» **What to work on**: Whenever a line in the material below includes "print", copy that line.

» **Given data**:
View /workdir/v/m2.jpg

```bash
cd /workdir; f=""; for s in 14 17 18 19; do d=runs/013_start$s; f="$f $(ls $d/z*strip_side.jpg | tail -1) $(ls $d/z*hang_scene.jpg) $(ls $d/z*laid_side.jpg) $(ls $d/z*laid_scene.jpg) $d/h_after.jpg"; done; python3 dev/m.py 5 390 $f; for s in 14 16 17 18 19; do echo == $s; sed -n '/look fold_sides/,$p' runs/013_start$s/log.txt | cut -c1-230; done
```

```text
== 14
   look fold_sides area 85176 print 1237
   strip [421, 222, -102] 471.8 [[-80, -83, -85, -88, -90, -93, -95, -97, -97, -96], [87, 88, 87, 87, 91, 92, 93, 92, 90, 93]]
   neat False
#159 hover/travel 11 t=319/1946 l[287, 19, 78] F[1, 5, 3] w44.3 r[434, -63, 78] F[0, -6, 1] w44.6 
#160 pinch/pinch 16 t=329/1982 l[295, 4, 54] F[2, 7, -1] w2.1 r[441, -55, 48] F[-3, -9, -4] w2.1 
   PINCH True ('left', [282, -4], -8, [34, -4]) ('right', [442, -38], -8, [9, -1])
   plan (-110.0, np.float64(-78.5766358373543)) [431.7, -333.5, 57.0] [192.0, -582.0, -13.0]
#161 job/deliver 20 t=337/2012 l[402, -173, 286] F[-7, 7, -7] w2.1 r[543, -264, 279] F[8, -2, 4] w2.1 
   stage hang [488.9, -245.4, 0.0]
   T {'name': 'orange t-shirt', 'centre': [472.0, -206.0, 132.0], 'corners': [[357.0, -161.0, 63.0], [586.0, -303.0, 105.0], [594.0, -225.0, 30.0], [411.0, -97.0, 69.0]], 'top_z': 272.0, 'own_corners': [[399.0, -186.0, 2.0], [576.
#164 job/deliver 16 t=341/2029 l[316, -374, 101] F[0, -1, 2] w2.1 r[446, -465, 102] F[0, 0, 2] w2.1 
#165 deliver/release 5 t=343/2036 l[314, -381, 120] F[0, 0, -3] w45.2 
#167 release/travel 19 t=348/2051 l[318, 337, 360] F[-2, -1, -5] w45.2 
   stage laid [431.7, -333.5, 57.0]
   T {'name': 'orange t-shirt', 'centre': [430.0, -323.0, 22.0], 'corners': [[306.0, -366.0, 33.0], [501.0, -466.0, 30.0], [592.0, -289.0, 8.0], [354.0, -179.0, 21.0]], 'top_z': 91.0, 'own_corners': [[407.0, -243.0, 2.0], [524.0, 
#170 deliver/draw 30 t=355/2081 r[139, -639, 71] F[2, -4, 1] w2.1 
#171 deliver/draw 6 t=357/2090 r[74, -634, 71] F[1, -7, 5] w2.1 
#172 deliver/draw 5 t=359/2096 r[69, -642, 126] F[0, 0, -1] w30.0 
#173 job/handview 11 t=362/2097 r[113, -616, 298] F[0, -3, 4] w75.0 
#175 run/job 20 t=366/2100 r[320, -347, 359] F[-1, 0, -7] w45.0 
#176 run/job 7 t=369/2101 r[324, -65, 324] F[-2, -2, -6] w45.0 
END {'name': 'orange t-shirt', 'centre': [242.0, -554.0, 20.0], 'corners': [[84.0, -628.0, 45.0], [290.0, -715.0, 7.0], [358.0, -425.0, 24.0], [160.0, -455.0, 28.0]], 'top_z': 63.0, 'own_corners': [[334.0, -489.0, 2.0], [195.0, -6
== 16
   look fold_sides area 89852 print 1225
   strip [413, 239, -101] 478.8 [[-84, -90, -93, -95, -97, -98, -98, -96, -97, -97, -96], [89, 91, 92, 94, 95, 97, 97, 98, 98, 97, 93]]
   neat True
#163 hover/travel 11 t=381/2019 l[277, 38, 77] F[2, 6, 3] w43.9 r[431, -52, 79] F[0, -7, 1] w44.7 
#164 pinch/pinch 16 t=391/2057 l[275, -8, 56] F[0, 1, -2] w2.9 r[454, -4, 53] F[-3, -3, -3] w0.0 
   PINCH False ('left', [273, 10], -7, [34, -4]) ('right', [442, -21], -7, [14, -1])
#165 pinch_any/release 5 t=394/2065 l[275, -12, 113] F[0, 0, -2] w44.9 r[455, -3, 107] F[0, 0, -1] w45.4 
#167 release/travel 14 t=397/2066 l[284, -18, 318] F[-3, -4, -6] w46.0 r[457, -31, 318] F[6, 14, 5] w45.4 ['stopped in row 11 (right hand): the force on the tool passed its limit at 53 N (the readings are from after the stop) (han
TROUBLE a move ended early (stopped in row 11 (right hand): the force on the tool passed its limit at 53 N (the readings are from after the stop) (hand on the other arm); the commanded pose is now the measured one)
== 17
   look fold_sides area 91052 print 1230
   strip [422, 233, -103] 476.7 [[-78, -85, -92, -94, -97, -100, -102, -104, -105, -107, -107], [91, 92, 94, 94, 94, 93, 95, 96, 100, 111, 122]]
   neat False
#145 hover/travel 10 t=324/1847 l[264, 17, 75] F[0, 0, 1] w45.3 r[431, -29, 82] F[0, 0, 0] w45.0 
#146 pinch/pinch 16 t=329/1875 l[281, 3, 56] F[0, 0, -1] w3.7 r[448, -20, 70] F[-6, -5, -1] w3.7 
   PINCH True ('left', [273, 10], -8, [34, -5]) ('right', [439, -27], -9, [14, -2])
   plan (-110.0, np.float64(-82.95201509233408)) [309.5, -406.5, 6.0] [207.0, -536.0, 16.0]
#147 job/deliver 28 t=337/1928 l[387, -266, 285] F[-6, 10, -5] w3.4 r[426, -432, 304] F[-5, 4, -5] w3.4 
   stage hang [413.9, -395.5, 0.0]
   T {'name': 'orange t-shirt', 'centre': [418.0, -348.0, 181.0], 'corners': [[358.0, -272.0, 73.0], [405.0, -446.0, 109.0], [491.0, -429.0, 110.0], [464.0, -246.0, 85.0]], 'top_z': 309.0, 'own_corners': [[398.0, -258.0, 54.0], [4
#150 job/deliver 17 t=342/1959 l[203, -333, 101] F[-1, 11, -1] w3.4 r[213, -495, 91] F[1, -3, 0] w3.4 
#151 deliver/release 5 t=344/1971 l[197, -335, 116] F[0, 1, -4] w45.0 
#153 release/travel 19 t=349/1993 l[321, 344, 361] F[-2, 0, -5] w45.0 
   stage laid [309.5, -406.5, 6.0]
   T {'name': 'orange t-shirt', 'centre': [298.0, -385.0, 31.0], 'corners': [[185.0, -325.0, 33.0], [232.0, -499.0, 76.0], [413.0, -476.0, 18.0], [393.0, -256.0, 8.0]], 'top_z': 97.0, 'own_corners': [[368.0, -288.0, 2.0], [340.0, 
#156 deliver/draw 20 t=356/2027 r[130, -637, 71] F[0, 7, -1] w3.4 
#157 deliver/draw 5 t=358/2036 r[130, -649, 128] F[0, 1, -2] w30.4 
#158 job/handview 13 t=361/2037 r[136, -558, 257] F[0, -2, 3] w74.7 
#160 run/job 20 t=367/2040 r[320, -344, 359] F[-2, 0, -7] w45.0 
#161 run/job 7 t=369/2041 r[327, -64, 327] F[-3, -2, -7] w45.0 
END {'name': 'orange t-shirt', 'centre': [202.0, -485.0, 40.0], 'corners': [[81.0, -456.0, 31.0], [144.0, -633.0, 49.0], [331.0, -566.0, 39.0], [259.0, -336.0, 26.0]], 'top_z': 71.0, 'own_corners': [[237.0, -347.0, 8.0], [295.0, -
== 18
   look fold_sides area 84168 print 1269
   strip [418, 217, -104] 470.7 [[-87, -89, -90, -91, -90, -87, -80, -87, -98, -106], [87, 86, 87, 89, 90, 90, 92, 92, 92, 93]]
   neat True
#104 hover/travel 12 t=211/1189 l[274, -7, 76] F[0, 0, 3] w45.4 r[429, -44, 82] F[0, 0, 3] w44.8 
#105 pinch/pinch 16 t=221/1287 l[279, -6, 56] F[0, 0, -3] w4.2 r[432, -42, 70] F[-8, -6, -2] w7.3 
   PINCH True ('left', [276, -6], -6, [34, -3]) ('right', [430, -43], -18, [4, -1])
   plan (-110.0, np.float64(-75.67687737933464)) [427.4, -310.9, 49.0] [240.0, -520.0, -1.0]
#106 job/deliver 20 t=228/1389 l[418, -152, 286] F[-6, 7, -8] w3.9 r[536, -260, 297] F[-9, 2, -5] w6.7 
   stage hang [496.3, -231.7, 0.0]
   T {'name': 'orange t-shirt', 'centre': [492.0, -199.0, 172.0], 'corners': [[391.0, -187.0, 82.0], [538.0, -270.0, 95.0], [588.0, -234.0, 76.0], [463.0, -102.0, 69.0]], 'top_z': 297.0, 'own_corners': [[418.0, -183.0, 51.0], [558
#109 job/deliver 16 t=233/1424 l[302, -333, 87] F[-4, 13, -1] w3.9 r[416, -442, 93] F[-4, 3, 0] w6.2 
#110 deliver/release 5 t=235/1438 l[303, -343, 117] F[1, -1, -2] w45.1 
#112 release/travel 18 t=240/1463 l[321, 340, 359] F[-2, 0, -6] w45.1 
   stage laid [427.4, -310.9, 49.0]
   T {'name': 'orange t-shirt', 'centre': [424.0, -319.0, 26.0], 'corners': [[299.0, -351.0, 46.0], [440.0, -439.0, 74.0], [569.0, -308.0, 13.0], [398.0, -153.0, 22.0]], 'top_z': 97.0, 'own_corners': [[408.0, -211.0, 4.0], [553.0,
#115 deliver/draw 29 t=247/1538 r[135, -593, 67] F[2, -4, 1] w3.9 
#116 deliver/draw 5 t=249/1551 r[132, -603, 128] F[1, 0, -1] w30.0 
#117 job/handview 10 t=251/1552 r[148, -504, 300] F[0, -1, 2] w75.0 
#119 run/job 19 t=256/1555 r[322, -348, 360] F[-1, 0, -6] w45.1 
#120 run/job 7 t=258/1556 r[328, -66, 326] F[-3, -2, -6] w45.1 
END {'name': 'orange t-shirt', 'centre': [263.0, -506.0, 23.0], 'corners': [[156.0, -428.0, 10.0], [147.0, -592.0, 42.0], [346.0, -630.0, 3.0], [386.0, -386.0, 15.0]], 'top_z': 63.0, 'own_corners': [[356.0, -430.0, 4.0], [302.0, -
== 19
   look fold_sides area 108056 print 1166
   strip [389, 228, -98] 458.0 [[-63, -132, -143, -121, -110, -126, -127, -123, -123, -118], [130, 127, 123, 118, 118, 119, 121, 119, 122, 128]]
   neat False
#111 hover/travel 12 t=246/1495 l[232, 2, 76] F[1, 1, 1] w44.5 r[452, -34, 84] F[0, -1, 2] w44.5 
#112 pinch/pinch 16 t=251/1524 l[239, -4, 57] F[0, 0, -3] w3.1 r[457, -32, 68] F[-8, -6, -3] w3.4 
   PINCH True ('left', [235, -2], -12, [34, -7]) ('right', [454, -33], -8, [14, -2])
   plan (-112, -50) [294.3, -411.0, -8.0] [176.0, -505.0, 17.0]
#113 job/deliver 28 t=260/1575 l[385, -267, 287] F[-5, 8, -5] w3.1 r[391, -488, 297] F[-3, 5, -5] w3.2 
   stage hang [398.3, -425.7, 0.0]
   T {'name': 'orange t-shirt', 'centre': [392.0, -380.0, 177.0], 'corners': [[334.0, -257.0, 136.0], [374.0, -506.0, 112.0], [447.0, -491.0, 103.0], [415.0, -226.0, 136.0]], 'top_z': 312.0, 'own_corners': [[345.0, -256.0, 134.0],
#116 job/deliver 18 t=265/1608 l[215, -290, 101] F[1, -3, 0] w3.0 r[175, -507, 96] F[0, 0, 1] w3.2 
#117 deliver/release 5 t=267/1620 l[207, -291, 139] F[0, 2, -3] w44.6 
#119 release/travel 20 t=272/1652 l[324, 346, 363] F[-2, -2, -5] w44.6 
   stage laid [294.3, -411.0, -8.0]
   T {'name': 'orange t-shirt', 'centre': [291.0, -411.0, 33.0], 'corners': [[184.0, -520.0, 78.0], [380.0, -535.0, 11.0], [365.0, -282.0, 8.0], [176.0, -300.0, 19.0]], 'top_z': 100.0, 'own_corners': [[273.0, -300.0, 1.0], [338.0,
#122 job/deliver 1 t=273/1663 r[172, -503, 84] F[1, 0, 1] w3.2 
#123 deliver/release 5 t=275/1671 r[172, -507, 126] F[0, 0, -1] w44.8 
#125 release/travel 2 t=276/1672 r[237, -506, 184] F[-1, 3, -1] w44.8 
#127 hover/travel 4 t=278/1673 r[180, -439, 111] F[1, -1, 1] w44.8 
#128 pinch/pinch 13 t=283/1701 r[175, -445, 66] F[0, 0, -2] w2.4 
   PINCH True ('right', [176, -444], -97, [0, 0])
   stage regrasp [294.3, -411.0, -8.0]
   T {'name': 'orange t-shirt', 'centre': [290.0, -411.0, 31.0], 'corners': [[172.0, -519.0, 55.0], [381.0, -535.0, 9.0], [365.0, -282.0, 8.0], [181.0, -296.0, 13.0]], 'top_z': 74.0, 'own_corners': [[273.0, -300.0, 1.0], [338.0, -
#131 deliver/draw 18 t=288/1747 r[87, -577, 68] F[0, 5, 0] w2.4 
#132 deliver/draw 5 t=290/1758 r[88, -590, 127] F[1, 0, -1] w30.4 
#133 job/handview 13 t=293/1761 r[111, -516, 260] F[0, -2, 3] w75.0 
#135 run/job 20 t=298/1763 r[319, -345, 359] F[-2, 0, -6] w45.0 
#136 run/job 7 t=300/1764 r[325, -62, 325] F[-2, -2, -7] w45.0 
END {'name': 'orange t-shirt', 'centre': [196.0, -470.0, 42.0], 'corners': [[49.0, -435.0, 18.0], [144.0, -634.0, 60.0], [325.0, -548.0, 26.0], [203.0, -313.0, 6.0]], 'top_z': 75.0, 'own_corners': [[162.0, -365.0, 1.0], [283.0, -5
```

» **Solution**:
   look fold_sides area 85176 print 1237
   look fold_sides area 89852 print 1225
   look fold_sides area 91052 print 1230
   look fold_sides area 84168 print 1269
   look fold_sides area 108056 print 1166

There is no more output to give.